The Spaceway system was originally envisioned as a global K_{a}-band communications system by Hughes Electronics. When the project to build the system was taken over by Hughes Network Systems, a subsidiary of Hughes Electronics, it was transformed into a phased deployment initially only launching a North American satellite system. This is in comparison to other more ambitious systems such as Teledesic and Astrolink which retained their full global nature and which subsequently failed to complete their systems. Hughes Network Systems working with Hughes Electronics subsidiary Hughes Space and Communications (and subsequently sold to Boeing and called Boeing Satellite Systems and later the Boeing Satellite Development Center) completed and built the North American Spaceway system meant to provide broadband capabilities of up to 512 kbit/s, 2 Mbit/s, and 16 Mbit/s uplink data communication rates with fixed K_{a}-band satellite terminal antennas sized as small as 74 cm. The broadband Spaceway system was standardized by Telecommunications Industry Association and European Telecommunications Standards Institute (ETSI) as the Regenerative Satellite Mesh - A Air Interface.

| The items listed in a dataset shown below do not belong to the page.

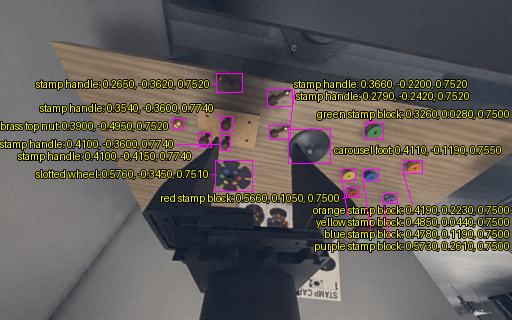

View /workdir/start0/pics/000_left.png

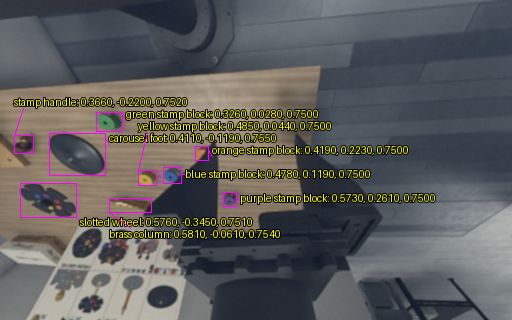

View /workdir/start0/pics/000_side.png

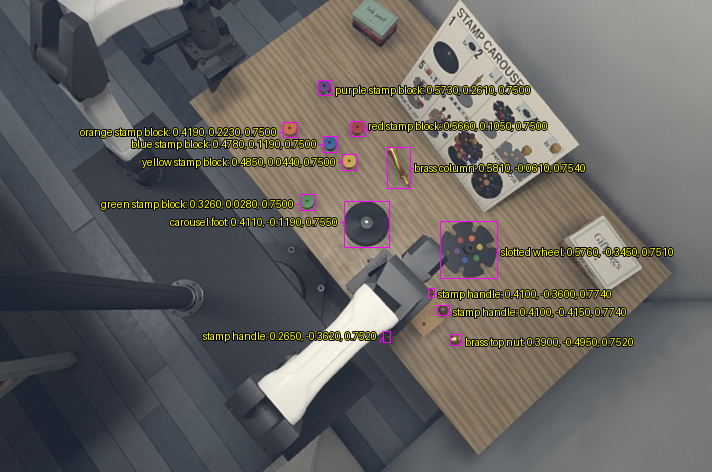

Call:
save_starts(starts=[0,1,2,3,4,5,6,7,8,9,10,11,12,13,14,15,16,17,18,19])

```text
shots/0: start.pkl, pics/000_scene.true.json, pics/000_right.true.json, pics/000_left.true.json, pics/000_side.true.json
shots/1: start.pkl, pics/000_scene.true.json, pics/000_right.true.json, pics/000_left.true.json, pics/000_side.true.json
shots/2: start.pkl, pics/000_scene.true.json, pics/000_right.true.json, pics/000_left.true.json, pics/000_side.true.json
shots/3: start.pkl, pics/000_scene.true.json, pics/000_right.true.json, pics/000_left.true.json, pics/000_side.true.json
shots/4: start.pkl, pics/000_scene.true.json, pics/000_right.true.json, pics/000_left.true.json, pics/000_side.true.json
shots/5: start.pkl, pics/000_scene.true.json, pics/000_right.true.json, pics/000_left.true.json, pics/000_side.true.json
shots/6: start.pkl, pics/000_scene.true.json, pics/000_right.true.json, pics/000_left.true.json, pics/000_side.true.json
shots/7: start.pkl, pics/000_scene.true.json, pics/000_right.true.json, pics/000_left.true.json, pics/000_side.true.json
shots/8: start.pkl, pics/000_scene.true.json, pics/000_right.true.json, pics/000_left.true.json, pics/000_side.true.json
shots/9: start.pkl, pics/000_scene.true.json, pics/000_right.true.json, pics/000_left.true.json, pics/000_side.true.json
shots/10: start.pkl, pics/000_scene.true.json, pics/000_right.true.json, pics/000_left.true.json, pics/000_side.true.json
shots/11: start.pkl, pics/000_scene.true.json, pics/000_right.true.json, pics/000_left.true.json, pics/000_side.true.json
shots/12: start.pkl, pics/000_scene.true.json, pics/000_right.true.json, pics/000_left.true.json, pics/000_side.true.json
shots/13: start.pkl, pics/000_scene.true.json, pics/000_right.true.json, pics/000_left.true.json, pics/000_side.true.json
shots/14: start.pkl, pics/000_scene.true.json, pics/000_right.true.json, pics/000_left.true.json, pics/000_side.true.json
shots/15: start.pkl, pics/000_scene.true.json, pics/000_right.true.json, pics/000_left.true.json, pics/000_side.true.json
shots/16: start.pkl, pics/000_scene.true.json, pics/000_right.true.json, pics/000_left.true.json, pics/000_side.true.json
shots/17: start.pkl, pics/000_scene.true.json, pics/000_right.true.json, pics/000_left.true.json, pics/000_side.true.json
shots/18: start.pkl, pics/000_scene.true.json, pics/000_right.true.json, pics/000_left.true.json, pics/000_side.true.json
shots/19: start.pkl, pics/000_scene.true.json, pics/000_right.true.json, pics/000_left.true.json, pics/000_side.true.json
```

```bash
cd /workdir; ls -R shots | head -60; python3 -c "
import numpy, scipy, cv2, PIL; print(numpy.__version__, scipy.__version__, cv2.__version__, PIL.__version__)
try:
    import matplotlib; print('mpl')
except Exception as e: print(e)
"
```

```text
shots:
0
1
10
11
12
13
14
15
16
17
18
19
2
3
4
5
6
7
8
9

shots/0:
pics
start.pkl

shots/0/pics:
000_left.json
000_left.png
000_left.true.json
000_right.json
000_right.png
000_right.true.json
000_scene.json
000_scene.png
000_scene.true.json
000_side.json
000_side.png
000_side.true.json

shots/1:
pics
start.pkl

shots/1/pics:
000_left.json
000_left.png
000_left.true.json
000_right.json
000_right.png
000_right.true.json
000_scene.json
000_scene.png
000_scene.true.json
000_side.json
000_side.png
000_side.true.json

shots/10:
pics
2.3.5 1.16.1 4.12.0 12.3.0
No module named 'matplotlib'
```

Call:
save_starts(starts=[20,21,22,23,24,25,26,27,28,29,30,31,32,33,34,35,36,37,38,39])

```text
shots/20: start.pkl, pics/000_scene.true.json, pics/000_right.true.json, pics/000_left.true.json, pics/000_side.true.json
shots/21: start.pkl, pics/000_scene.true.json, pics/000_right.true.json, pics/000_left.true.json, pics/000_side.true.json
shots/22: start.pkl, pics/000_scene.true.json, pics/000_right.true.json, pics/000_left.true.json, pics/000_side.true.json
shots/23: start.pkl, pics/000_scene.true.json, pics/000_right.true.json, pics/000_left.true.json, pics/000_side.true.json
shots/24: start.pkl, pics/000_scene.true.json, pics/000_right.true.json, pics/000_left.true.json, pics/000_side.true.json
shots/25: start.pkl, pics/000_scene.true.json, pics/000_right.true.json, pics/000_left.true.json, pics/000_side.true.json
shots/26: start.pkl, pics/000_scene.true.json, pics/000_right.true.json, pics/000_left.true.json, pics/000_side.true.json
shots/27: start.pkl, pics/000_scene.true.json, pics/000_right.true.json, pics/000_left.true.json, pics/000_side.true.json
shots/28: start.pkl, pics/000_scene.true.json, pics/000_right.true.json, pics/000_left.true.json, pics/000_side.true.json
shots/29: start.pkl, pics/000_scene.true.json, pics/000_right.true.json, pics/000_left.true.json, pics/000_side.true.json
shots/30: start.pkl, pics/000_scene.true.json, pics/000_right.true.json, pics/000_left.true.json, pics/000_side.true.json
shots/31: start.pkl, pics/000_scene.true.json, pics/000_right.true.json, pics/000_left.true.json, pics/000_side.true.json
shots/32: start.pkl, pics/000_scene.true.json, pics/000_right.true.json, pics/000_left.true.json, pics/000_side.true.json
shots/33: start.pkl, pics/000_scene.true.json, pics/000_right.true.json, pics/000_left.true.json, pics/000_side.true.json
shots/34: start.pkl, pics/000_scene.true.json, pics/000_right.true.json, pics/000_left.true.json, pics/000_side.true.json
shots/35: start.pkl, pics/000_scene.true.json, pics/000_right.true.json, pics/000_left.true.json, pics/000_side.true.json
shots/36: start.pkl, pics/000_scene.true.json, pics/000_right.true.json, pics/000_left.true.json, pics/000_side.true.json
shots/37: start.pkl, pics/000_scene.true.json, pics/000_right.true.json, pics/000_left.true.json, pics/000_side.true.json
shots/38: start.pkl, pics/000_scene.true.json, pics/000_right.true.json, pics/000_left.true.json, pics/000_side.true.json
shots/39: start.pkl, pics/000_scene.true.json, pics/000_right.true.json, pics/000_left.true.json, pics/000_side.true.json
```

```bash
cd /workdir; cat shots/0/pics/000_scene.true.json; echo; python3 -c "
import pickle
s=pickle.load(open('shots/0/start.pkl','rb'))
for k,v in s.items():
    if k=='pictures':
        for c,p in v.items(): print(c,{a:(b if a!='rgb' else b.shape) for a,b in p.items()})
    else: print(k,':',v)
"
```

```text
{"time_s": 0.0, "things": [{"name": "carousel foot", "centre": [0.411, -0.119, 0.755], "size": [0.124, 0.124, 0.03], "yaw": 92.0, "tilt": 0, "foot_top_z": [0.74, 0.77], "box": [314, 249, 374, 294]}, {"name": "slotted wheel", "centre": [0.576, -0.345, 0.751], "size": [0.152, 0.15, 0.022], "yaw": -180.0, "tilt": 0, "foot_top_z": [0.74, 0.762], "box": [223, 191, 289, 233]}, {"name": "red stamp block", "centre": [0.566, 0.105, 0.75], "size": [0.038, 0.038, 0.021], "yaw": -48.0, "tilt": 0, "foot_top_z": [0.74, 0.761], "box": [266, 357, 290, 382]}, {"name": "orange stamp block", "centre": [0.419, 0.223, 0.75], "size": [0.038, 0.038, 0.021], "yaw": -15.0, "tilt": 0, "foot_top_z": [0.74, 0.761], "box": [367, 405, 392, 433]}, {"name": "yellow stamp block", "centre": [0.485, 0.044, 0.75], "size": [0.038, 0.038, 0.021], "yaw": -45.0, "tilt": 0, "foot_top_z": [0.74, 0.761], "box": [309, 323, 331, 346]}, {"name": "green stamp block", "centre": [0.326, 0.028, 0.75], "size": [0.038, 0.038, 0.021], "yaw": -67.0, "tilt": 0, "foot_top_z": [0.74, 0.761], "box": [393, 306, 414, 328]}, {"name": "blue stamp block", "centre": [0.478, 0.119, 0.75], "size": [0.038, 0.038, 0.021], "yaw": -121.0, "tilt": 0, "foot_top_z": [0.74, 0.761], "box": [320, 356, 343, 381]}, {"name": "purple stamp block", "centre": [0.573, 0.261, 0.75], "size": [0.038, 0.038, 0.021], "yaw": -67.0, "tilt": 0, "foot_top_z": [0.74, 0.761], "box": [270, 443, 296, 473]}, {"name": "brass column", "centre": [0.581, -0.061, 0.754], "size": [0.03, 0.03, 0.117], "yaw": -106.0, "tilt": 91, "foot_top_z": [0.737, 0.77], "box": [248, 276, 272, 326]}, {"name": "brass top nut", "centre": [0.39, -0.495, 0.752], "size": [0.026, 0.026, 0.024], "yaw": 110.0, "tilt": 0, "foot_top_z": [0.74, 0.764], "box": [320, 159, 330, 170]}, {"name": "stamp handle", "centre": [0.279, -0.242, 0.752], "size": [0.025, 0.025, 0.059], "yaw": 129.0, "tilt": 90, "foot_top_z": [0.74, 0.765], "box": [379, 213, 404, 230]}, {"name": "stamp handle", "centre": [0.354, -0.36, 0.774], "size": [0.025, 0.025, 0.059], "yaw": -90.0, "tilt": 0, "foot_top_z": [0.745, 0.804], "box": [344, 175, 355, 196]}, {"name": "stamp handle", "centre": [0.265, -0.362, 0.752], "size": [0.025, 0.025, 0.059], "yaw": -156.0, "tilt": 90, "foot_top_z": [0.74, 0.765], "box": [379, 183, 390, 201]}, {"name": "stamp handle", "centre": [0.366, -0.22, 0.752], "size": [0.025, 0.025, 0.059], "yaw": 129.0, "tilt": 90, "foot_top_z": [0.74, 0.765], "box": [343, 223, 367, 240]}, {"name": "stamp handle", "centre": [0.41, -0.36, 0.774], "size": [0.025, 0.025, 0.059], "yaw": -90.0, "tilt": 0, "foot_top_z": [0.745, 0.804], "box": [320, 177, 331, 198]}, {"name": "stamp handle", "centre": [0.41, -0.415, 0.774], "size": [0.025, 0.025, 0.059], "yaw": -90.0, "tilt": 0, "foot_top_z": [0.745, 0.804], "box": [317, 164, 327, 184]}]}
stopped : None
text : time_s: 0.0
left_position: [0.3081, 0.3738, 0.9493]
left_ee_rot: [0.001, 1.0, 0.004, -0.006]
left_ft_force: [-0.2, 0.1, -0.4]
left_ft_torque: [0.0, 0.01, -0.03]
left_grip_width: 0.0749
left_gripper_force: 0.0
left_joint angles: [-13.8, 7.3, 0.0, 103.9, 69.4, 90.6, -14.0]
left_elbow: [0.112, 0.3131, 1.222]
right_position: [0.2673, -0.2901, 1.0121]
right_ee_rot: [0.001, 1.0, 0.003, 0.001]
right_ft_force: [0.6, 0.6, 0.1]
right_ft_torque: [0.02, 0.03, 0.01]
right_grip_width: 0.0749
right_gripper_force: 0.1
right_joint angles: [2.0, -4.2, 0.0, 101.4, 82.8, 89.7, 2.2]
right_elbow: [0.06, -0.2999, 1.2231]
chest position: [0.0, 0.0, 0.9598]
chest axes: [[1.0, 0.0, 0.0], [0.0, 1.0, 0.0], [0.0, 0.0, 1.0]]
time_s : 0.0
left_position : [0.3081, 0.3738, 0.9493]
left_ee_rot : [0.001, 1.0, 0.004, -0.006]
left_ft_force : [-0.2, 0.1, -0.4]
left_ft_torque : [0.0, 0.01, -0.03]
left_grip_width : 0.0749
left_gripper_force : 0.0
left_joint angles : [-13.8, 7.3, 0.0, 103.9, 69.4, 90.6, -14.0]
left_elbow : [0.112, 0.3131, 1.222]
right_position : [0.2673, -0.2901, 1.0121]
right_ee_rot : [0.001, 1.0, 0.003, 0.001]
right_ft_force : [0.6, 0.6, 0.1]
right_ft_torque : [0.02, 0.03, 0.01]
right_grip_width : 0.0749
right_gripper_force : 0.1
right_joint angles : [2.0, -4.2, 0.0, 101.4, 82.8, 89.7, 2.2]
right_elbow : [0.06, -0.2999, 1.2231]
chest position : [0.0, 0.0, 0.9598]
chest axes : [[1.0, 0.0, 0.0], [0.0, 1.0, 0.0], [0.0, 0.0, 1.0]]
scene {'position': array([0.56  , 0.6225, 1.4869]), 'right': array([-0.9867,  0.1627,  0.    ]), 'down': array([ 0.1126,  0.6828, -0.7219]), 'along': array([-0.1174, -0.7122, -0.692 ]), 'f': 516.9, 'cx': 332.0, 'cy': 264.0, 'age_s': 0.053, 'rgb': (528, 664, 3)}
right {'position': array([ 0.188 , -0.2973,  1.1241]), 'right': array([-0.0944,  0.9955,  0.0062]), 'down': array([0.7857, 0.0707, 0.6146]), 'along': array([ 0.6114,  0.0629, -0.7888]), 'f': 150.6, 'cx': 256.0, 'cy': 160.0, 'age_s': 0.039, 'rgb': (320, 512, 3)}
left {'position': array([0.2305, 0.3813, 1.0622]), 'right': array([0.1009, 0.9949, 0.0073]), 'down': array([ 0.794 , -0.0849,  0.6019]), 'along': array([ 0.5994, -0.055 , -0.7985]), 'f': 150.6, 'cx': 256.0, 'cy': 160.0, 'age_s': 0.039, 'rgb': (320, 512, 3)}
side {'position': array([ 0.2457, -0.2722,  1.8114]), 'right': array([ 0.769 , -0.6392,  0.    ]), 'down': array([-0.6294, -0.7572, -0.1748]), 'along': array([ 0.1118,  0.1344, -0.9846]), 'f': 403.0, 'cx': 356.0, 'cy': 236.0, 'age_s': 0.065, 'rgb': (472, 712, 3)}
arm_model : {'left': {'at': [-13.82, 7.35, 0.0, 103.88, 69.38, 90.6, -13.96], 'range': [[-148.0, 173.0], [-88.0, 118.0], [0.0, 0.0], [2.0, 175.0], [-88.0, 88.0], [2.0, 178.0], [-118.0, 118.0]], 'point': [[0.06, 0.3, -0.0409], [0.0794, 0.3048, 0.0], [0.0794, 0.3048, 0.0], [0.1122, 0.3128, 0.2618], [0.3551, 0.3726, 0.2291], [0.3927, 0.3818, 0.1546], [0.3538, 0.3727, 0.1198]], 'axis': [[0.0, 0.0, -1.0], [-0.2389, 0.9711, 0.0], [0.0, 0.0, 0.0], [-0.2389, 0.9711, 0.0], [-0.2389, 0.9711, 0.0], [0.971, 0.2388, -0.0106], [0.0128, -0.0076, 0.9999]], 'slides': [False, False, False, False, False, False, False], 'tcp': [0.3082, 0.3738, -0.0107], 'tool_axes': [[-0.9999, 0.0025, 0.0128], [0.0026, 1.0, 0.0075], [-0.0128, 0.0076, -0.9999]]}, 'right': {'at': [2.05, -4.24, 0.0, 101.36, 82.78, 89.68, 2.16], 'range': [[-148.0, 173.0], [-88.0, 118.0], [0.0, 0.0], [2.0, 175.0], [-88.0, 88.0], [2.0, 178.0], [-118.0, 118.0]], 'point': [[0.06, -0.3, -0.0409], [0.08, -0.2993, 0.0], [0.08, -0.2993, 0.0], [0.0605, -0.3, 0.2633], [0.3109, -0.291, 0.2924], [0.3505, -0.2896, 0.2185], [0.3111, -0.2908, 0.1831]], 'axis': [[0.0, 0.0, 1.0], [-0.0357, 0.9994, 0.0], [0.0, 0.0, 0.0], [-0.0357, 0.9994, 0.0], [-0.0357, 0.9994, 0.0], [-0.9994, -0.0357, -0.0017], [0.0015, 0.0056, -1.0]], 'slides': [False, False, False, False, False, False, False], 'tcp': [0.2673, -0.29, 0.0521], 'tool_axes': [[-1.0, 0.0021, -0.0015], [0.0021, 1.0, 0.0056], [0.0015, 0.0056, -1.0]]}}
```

After News Corp purchased a controlling interest in Hughes Electronics, the company sold off its controlling interest in Hughes Network Systems but retained Spaceway-1 and Spaceway-2 for use in the DirecTV satellite television subsidiary of Hughes Electronics. Boeing retrofitted the first two satellites for bent pipe K_{a}-band communications for use in high-definition television and disabled the regenerative on-board processing of the original system that was to be used for broadband satellite communications.

Despite statements to the contrary in the system's initial filings with the Federal Communications Commission, none of the three satellites have inter-satellite links connecting the satellites directly with each other in space.

Spaceway-1, Spaceway-2 and Spaceway-3 have been launched and Hughes Network Systems had an option to purchase and have Boeing build Spaceway-4.

Spaceway-1, after exceeding its design life by two and a half years, was decommissioned in February 2020 after suffering extensive thermal damage to its batteries in December 2019, forcing the satellite to be moved to a graveyard orbit to prevent the risk of it exploding.